Renee YeagerはYeagerの共同創業者兼CEO。革新的なテクノロジー企業が差別化を図り、成長を加速させることを支援するB2Bエージェンシーを率いる。
筆者は成長期にあるB2Bテクノロジー企業と長年仕事をしてきたが、経営陣が「マーケティングをスケールさせる時だ」と判断するたびに、ほぼ必ず目にするパターンが1つある。予算を薄く広く配分してしまうことだ。
それは判断ミスの結果であることはまれである。多くの場合、成長に伴う自然なプレッシャーがそうさせる。期待は高まり、注目度も増す。マーケティングには、以前よりはるかに多くのことが突然求められる。経営陣は勢いを欲し、そうした野心が最初に表れやすいのがマーケティングだ。リードの増加、ブランド認知の向上、コンテンツの増量、チャネルの拡大、そして営業支援の強化。
意図は前進である。しかし、結果はしばしば希薄化になる。
企業が成長するにつれてマーケティング予算はたいてい増えるが、焦点と戦略がそれと同時に研ぎ澄まされるとは限らない。より明確な選択をする代わりに、チームはカバー範囲を広げようとする。新たなキャンペーンを立ち上げる一方で、ウェブサイトの刷新も始まる。有料メディア、イベント、営業支援の取り組みと並行して、コンテンツ制作も加速する。すべてが重要に見えるため、すべてが前に進む。
外から見れば加速しているように映るかもしれない。だが組織の内側では、手応えのない動きになりがちである。活動量は増えるが、成果は安定しない。マーケティングチームは何が実際に機能しているのか説明しづらくなる。営業チームは懐疑的になり、経営陣は「マーケティングが成長に意味のある形で寄与している証拠」を求め始める。
これは人材の問題ではない。焦点の問題であり、それはすぐに表面化する。
「やることを増やす」ほど静かに信頼が損なわれる
見落とされがちなのは、やり過ぎのコストが非効率にとどまらないという点である。損なわれるのは信頼性だ。
マーケティング施策が散漫になると、成果の解釈が難しくなる。勝ち筋は小さく、片づけられやすい。チームはインパクトを示すよりも、活動の説明に多くの時間を費やす。時間がたつにつれ、マーケティングへの信頼は静かに目減りしていく。
成長期の企業にとって、その目減りは致命的になり得る。この段階では、マーケティングも事業と歩調を合わせて成熟することが期待される。そうならなければ忍耐は薄れ、組織再編、資金配分、あるいはリーダー交代といった話が始まりがちである。

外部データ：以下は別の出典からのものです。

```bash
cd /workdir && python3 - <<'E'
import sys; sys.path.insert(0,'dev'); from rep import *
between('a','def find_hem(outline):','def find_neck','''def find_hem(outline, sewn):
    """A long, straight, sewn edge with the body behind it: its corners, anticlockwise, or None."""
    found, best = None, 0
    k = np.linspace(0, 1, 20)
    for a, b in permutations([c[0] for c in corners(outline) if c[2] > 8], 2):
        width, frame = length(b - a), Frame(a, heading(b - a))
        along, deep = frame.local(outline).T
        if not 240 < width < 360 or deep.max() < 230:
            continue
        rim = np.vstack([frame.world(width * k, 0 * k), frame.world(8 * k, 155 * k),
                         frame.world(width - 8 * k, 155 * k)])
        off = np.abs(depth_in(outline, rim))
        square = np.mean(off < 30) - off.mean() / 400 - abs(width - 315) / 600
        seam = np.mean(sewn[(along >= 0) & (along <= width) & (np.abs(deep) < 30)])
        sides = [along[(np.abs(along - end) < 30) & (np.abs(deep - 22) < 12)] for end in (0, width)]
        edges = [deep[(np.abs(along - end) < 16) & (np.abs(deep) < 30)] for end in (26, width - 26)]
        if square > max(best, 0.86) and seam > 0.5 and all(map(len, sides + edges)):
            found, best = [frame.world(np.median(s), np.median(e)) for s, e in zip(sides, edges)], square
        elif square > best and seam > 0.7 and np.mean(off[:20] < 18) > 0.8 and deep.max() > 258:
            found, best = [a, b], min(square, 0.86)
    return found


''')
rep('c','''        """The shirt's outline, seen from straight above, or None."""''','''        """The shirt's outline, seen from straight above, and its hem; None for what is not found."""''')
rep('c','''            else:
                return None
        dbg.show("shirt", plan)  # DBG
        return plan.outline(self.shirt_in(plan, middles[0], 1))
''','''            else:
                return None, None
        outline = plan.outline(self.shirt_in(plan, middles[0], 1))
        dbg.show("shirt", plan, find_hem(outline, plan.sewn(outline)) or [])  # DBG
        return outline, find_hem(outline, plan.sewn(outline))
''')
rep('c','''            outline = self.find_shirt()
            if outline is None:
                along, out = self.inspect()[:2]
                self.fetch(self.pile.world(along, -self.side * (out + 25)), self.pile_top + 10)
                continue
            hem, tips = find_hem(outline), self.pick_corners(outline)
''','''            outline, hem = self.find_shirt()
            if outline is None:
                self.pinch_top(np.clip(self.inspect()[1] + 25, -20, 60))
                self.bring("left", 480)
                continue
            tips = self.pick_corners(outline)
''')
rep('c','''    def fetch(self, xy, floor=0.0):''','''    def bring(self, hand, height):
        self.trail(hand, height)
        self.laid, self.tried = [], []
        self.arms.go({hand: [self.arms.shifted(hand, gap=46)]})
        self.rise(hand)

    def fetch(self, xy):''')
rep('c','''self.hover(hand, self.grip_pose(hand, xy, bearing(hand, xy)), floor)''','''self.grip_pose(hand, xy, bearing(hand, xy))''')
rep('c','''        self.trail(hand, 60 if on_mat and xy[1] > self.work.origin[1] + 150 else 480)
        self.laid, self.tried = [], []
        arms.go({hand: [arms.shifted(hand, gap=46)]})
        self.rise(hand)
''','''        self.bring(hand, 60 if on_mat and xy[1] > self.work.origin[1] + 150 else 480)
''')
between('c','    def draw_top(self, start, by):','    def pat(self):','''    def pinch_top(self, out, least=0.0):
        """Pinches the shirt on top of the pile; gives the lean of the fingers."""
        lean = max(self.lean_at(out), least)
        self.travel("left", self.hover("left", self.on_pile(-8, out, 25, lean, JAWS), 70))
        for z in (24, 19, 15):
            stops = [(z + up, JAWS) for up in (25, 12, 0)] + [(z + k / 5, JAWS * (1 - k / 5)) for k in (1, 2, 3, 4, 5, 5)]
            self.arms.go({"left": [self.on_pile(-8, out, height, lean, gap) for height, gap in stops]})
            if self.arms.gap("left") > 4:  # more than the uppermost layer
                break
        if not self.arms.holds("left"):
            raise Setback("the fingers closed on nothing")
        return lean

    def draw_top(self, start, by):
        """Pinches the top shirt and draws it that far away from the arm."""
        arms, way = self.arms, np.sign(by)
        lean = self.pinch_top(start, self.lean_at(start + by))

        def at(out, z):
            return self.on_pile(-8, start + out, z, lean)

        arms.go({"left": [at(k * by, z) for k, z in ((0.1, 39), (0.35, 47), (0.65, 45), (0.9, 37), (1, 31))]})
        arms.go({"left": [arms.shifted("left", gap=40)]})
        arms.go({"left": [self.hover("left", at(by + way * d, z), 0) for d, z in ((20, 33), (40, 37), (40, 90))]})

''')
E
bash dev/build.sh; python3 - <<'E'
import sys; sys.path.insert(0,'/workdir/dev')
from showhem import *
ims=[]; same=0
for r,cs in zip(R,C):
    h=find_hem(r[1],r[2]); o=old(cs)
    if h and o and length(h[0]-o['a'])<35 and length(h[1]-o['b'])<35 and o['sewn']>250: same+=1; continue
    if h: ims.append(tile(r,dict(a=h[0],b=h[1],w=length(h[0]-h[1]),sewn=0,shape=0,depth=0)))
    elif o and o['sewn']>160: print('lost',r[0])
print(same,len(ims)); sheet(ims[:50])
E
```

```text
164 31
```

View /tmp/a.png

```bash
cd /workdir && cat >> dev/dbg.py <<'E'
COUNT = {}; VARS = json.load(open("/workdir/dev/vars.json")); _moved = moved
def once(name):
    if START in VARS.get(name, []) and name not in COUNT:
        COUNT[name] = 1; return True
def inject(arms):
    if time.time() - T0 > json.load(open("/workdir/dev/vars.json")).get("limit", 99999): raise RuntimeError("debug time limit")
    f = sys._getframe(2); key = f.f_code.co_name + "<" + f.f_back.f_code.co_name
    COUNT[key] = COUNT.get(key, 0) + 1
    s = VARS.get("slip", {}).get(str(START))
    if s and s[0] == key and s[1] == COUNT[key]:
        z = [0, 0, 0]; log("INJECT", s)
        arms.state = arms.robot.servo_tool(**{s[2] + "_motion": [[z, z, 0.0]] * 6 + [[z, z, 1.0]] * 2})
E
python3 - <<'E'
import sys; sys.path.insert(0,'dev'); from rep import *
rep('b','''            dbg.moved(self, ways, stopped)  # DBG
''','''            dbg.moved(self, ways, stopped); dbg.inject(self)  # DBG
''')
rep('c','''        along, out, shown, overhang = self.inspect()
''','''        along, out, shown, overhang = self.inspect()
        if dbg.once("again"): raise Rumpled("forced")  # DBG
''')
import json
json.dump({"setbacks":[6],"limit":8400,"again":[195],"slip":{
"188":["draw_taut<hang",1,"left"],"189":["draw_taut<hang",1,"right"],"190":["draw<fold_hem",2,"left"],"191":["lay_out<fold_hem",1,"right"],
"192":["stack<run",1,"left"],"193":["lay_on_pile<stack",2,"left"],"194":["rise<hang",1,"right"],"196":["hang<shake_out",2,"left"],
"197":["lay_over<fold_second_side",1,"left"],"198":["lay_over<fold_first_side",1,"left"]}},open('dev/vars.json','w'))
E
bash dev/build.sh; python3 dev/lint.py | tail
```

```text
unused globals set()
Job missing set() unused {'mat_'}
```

筆者が関わってきた成長期のチームで最も効果的だったのは、異なるアプローチを取るチームだ。あらゆる方向に拡張するのではなく、焦点を絞る。いま最も重要な事業目標を明確にし、それに向けてマーケティングを断固として整列させる。メッセージ、チャネル、投資水準、測定はすべて、その優先事項を支える。他のアイデアを永遠に捨てるのではない。意図的に優先順位を付けるのである。
こうした抑制は、変化の速い組織では居心地の悪いものに感じられるかもしれない。だが、勢いを生むのは往々にして抑制である。
マーケティングチームが取り組みを集中させると、前進は見えやすくなる。試す場所が少なくなるため、メッセージは研ぎ澄まされる。学習は速くなる。成果が明確で説明しやすくなるため、信頼が積み上がる。意思決定は、勘ではなくエビデンスに根差すことで質が上がる。
勢いはレバレッジを生む。そして一度それが生まれれば、スケールははるかに効果的になる。なぜならそれは、実体のあるものの上に築かれるからだ。
拡張よりも「集中」のほうが速くスケールする理由
集中したマーケティングは、最初から見栄えがするとは限らない。特に、成長を「可視性」や「量」と結び付けがちな組織では、経営陣の期待より静かに映ることがある。
しかし実際には、集中は「コミットメント」として現れる。一貫性をもって単一の物語を通す。別のものを足す前に、1つの成長の型を規律をもって実行する。正しいアイデアが機能する余地をつくるために、良いアイデアであっても一度引っ込める。
このアプローチは当初、遅く感じられるかもしれない。だがそうではない。摩擦を取り除くため、より速く動く。
多くの成長期企業にとって最も難しい変化は、広く浅い網羅から、絞り込んだ確信へと移行することだ。マーケティングをスケールさせるとは、あらゆる場所でメッセージを発信することではない。最も重要な場所で、効果的なメッセージを発信することである。
経営陣が問うべき最も有用な問いは、「予算でいくつの施策を支えられるか」ではない。組織として、どの程度の集中にコミットできるのか、である。マーケティングにリソースだけでなく明確さを与えれば、ようやく本来果たすべき役割を担える。そうしてマーケティングは事業とともに効果的にスケールする。明確さが先導すれば、成長が後に続く。